Israel espera que el refuerzo con la tercera dosis de la vacuna pueda evitar un nuevo encierro a medida que se desvanece la eficacia de la vacuna.

El sabor de la libertad duró poco.

Después de que Israel estuvo en la vanguardia para vacunar a gran parte de su población y reabrió su economía en marzo, se convirtió en una esperanza para el mundo.

Durante cinco meses, los israelíes disfrutaron del sabor de la libertad posterior a la pandemia. Pero ahora, con las infecciones de coronavirus aumentando en Israel y el público preparándose para otro posible encierro, los científicos se preguntan qué ha salido mal en un país donde el 80% de los adultos han recibido sus dos dosis.

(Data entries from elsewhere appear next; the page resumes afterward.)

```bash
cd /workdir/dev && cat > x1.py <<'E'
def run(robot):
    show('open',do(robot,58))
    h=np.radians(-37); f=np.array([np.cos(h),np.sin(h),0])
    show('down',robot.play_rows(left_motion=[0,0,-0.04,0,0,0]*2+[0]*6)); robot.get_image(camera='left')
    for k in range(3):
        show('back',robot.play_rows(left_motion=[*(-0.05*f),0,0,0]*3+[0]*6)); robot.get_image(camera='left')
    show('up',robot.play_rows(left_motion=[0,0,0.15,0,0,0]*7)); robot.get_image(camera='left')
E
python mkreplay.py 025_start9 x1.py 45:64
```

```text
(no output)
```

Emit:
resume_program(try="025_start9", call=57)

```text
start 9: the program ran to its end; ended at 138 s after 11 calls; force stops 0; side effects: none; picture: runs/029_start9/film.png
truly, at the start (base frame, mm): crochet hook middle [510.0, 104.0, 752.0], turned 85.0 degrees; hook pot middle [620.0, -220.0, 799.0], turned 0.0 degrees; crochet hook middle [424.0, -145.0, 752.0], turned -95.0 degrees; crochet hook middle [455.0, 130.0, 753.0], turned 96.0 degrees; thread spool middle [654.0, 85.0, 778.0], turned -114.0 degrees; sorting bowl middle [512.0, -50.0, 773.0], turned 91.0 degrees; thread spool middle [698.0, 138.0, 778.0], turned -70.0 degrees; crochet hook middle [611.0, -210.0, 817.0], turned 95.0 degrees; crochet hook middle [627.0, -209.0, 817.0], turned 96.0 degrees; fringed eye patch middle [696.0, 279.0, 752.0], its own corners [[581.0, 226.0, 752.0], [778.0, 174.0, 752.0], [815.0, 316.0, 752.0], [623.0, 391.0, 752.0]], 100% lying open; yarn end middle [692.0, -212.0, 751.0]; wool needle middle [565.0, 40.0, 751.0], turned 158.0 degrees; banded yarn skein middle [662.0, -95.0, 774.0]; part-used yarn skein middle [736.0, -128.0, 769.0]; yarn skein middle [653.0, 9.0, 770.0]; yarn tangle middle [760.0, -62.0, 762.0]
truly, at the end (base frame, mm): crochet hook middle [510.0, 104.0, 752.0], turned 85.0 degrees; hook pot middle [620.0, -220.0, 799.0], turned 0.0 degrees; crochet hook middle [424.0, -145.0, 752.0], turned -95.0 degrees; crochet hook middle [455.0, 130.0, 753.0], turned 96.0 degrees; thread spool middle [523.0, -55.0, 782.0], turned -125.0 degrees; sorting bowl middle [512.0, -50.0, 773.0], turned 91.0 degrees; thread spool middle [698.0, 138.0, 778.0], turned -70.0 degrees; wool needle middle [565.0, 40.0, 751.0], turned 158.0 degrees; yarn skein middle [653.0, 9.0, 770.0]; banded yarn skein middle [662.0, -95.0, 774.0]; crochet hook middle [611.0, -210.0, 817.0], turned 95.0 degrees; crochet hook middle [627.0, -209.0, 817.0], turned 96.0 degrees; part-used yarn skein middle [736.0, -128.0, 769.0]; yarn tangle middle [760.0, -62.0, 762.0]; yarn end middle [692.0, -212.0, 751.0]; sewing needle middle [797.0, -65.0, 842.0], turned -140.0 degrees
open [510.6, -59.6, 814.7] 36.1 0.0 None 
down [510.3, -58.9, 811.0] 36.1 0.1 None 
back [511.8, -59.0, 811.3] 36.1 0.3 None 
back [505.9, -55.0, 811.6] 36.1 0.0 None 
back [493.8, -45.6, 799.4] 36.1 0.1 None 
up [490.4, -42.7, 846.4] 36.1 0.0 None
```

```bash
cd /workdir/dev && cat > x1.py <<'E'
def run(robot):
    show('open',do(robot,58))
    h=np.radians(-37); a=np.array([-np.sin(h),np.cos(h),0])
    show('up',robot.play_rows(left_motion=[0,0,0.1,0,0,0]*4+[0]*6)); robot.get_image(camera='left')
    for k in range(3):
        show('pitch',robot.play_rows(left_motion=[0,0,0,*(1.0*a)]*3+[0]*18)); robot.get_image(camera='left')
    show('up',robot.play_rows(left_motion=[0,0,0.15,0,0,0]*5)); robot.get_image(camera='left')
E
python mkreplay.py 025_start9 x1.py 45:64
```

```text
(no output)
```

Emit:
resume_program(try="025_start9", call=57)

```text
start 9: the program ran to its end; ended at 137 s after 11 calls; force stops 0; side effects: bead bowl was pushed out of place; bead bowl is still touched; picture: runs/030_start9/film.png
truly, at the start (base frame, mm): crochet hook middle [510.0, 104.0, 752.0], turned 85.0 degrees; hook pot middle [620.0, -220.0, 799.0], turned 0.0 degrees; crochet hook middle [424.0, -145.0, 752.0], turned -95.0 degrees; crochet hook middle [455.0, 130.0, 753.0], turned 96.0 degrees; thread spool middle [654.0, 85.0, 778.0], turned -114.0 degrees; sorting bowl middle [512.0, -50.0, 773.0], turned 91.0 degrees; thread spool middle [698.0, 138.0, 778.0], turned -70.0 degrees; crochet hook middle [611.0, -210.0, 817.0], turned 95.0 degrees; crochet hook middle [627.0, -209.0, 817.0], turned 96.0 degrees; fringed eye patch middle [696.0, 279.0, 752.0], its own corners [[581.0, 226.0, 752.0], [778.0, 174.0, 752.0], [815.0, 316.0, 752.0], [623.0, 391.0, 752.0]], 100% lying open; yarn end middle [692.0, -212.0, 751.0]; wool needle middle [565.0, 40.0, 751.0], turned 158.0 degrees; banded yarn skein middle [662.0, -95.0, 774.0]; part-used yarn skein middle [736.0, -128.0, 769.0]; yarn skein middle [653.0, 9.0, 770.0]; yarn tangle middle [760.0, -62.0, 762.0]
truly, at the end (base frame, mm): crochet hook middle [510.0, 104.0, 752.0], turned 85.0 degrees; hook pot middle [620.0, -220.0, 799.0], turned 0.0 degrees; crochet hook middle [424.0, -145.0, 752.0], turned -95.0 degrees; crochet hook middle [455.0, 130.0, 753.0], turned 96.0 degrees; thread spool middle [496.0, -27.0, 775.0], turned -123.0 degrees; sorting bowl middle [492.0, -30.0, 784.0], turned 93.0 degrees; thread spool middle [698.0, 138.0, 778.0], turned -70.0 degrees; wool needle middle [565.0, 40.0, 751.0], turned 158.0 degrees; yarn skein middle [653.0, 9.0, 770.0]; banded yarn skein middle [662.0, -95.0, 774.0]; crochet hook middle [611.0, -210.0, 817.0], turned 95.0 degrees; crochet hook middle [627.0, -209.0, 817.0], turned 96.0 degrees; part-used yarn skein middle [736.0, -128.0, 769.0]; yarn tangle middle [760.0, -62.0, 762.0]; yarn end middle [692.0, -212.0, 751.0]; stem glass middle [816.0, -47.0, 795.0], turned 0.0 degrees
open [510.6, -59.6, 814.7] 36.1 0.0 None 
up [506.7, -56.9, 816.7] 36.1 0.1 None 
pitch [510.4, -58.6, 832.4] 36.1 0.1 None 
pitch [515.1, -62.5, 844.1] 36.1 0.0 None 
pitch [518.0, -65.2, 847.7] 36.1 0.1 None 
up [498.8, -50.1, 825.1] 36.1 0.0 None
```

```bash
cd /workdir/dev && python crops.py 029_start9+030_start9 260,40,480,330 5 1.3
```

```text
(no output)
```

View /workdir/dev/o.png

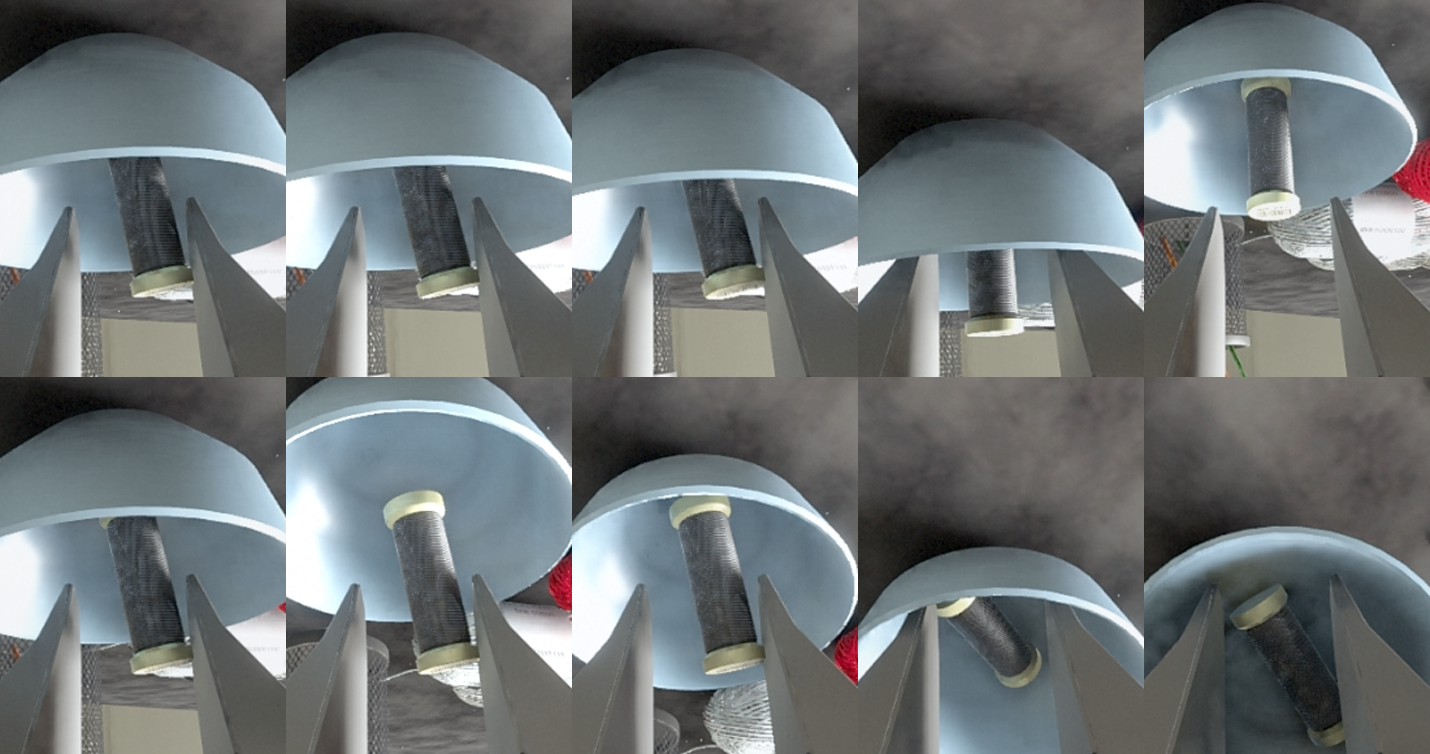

La respuesta, es que la protección conferida por la vacuna de dos inyecciones BioNTech / Pfizer, que Israel ha utilizado casi exclusivamente, parece desvanecerse más rápido de lo previsto, lo que aumenta el riesgo de “infecciones “.  Esto eventualmente deja a los primeros vacunados, generalmente los más viejos y vulnerables, con un riesgo creciente de infección y enfermedad grave.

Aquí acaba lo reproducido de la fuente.